Wyróżniamy hipertrofię sarkoplazmatyczną i miofibrylarną.
Hipertrofia sarkoplazmatyczna zachodzi najczęściej przy ilości powtórzeń w granicach 10-20 i nie ma tak dużego wpływu na kształtowanie siły mięśniowej, jak miofibrylarna, ale powoduje wzrost objętości mięśnia.
Hipertrofia miofibrylarna zachodzi najczęściej przy ilości powtórzeń 5-8 i trenując na takich zakresów zwiększamy także siłę mięśniową, co przełoży się w znacznym stopniu nawet na nasz maksymalny ciężar na 1 powtórzenie (1repmax) w danym ćwiczeniu.

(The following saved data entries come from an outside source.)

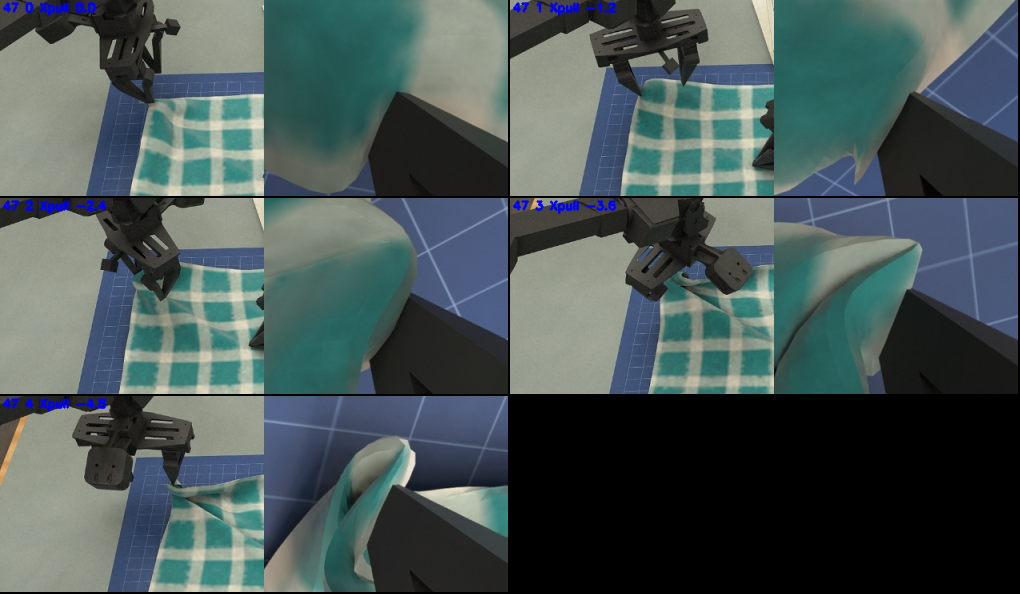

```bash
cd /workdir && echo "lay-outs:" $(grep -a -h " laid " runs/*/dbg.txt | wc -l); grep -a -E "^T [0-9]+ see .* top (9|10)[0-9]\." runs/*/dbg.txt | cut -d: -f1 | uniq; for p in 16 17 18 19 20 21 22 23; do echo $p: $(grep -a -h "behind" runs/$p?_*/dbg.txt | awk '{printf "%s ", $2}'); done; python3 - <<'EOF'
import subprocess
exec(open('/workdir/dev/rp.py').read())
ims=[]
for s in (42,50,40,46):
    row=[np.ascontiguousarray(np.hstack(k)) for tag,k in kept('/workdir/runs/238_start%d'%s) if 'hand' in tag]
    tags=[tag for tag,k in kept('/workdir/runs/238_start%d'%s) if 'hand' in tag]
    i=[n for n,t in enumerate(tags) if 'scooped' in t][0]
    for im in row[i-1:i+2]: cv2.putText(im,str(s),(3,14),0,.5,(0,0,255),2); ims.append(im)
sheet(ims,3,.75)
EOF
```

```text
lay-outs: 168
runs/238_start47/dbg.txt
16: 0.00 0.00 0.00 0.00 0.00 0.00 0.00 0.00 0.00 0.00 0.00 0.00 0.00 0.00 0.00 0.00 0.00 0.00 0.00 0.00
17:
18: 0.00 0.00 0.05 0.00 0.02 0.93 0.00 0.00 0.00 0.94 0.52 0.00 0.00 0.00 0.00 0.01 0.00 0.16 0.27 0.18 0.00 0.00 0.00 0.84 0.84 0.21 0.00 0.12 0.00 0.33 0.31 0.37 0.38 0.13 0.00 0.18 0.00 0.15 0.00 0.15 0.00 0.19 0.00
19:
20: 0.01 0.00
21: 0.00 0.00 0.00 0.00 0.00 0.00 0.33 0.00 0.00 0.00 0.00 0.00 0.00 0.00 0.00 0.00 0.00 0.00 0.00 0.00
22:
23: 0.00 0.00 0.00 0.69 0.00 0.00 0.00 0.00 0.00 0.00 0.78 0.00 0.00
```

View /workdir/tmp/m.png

Niższe zakresy będą już miały większy wpływ na kształtowanie siły mięśniowej niż na rozrost mięśnia, aczkolwiek to zawsze idzie w parze w pewien sposób z budowaniem masy, bo tak na logikę, widzieliście kiedyś kulturystę 100+kg, który byłby bardzo słaby, albo dobrego trójboistę, który jest "mały" ? Należy także dodać, że ilość powtórzeń to nie jedyny czynnik determinujący, w jakiej strefie hipertroficznej się znajdujemy, równie ważny jest czas pracy mięśnia pod napięciem (TUT - time under tension), lecz operując tylko powtórzeniami łatwiej jest wytłumaczyć różnice.
Tak więc przykładowo robiąc tylko 6 powtórzeń, ale z 4s kontrolowanym ruchem negatywnym w danym ćwiczeniu w tempie 4111, czas naszej pracy wynosi 40s, czyli tyle samo ile 20 powtórzeń z 1s ruchem negatywnym w tempie 1010 Jednakże, aby tempo rozwoju mięśni było optymalne, należy zazwyczaj mieszać zakresy powtórzeń dla danej partii, czyli trenując daną partię w zrobić ćwiczenia na niższych zakresach powtórzeń i ćwiczenia na wyższych zakresach. Czy to będzie na jednej jednostce, czy w skali tygodnia, to już zależy od naszego systemu treningowego.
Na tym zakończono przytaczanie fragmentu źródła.